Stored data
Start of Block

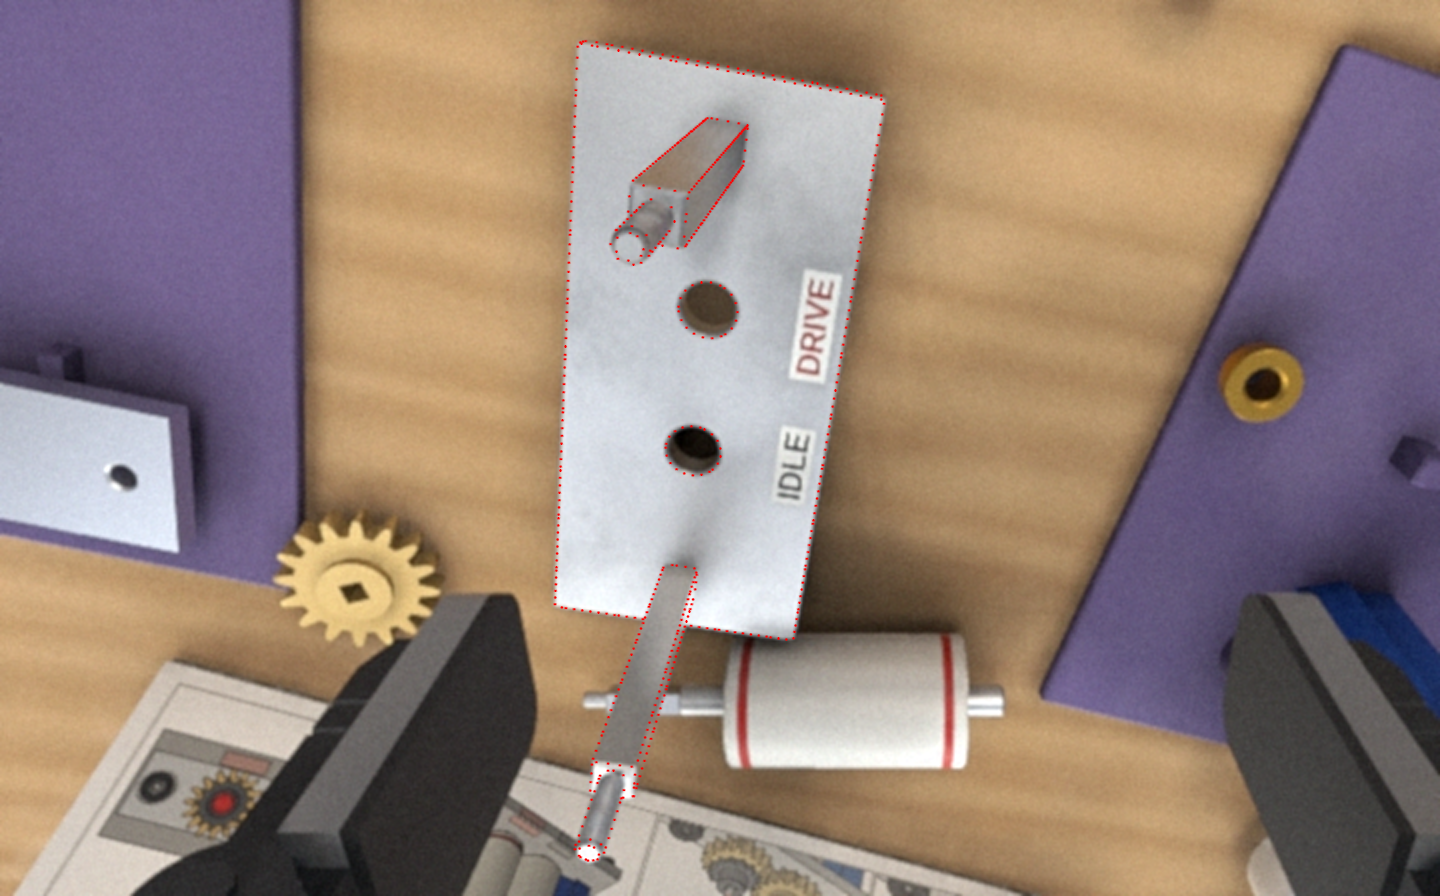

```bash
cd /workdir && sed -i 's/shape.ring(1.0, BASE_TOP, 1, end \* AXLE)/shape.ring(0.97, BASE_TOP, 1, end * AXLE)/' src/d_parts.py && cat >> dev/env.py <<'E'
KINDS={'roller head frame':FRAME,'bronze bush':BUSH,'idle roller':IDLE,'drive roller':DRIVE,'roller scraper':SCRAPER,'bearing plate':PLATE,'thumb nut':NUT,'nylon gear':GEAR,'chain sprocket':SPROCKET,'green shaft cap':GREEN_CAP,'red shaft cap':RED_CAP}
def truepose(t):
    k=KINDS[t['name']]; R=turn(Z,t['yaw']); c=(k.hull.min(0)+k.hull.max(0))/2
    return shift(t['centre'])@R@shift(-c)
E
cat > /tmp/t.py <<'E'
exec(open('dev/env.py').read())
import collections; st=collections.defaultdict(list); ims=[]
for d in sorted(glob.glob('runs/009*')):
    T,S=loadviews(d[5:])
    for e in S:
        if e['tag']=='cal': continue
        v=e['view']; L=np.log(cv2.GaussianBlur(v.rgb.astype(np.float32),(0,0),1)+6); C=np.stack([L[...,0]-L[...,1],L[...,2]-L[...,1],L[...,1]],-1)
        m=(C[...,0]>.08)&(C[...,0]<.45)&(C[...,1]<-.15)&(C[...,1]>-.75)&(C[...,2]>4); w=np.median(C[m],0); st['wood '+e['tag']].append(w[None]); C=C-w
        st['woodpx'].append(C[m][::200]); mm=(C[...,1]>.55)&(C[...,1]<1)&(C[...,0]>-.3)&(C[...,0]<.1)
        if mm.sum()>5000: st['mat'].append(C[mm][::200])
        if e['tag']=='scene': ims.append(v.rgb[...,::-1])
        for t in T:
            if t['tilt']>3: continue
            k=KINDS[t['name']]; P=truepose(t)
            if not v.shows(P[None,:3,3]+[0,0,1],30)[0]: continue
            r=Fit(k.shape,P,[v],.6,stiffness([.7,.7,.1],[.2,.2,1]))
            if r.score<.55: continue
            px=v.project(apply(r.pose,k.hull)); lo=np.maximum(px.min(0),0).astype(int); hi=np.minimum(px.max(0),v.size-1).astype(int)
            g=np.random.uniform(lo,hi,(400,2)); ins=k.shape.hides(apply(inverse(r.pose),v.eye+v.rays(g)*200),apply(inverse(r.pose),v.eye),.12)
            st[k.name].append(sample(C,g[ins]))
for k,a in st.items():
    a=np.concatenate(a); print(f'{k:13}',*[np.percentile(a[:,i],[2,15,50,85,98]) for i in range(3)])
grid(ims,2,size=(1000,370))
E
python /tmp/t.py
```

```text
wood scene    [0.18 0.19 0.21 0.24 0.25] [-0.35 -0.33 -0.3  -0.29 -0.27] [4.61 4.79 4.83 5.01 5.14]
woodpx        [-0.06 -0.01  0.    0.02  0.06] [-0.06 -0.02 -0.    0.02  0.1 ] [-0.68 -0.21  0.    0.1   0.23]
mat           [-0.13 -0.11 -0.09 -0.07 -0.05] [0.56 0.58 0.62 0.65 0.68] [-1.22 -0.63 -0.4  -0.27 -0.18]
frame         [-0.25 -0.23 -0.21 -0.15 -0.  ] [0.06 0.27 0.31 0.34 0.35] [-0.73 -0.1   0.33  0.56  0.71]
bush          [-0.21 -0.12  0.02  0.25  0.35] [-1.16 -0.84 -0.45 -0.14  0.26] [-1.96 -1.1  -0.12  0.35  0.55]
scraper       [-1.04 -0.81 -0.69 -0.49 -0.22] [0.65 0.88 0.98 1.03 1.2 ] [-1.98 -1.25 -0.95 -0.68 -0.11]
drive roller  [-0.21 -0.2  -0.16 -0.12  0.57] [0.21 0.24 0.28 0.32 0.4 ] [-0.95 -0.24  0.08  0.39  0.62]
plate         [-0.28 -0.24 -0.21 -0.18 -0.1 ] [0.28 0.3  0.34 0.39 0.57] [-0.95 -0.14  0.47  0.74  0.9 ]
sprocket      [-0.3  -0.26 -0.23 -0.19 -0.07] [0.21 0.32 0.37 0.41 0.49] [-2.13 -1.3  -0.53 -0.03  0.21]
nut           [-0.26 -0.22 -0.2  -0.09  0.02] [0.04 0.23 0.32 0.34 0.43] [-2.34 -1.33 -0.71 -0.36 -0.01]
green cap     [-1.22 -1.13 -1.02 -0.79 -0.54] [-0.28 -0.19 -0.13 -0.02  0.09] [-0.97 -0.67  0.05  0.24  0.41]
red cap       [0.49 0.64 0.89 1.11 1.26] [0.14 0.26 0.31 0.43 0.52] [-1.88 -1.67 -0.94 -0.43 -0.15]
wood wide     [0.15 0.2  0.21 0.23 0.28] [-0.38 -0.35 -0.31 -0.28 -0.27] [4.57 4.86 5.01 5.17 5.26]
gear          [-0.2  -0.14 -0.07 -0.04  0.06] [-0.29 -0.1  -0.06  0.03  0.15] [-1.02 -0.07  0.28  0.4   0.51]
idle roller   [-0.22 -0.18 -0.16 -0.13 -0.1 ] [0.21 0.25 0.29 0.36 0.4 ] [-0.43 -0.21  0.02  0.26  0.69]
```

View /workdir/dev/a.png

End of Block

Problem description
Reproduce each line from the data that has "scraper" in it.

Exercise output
KINDS={'roller head frame':FRAME,'bronze bush':BUSH,'idle roller':IDLE,'drive roller':DRIVE,'roller scraper':SCRAPER,'bearing plate':PLATE,'thumb nut':NUT,'nylon gear':GEAR,'chain sprocket':SPROCKET,'green shaft cap':GREEN_CAP,'red shaft cap':RED_CAP}
scraper       [-1.04 -0.81 -0.69 -0.49 -0.22] [0.65 0.88 0.98 1.03 1.2 ] [-1.98 -1.25 -0.95 -0.68 -0.11]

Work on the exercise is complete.